I have been asked to quote on renovating/refinishing 15 cast bronze plaques. They are on walls and cannot be removed. Some are nearly 100 years old, others maybe 25 years. They range in size from about 8x10" up to 3x4 feet. I have sold quite a few of these over the years, using Gemini to cast or machine them for me. They use a baked enamel on the background. That won't be possible here. Most are outdoors, some indoors.
The process is basically, clean well, paint, sand raised areas to expose new bronze. Clear coat (maybe). I would like to bid on this. I think I can do a good job but have never done this and don't have a plaque to practice on. My first concern is this: Is a good quality canned spray paint going to adhere well to the backgrounds?

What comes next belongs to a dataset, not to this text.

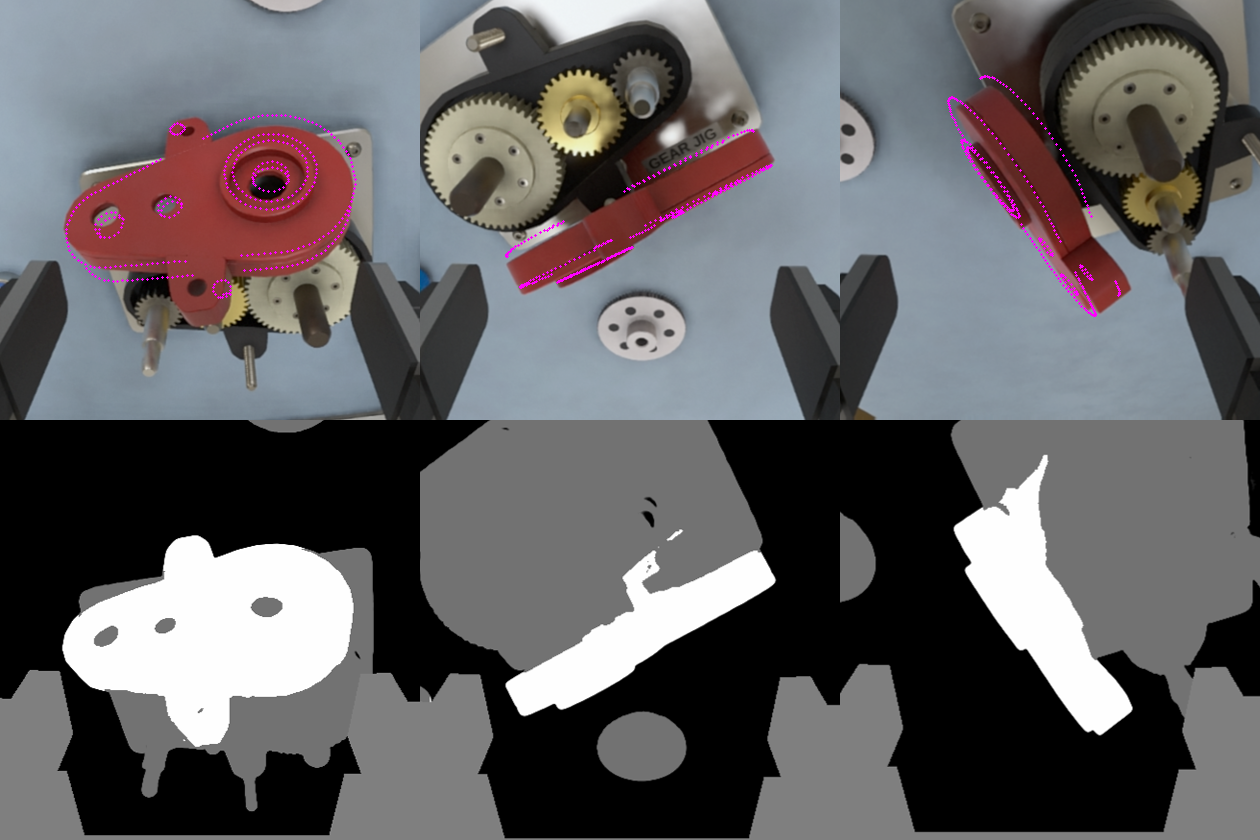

I actually like them aged looking but they are difficult to read. One idea is the leave the patinaed backgrounds and just sand the raised areas. My only concern with that is I am inevitably going to sand parts of the background and would not be able to fix that, so painting the background is probably the way to go. I did find a YouTube video that says use laquer on the backgrounds. I'm not sure why laquer is used. Is laquer even available in a rattle can?
Does anyone have any experience with this? Thanks.
Posted by Rick Sacks (Member # 379) on :
Hey Chuckers, splendid SC article! Truly impressed me and made me glad for you. As far as the plaques go, why not talk to someone with the plaque dept. at Gemini? I also wonder about doing the reverse of how you're thinking. What if the letters were sanded anf followed with a thin coat of spraylat on the surface and then spray background and water blast off the latex?
Posted by Chuck Peterson (Member # 70) on :
Thanks, Rick. It is exciting to be featured in SignCraft!
I have talked to Gemini. All they could tell me was they use baked enamel. I did find out that Matthews offers a refinishing kit. They are sending me info.
I'm not sure I follow your Spraylat idea. I have used Spraylat to cut and paint signs but not on raised letters.
Posted by bruce ward (Member # 1289) on :
I have done these plaques before. Washed them, scuffed with scothbrite (destroyed scotchbrite) sprayed with 2 part epoxy, sprayed background, redid the raised lettering with foam roller (using a press method instead of rolling) waited a couple days and then urethane cleared whole mplaque they came out great and last I saw they were still looking good, this was well over 12 years ago
Posted by Si Allen (Member # 420) on :
Clean, paint the plawue ... then use one of these to sand the raised part!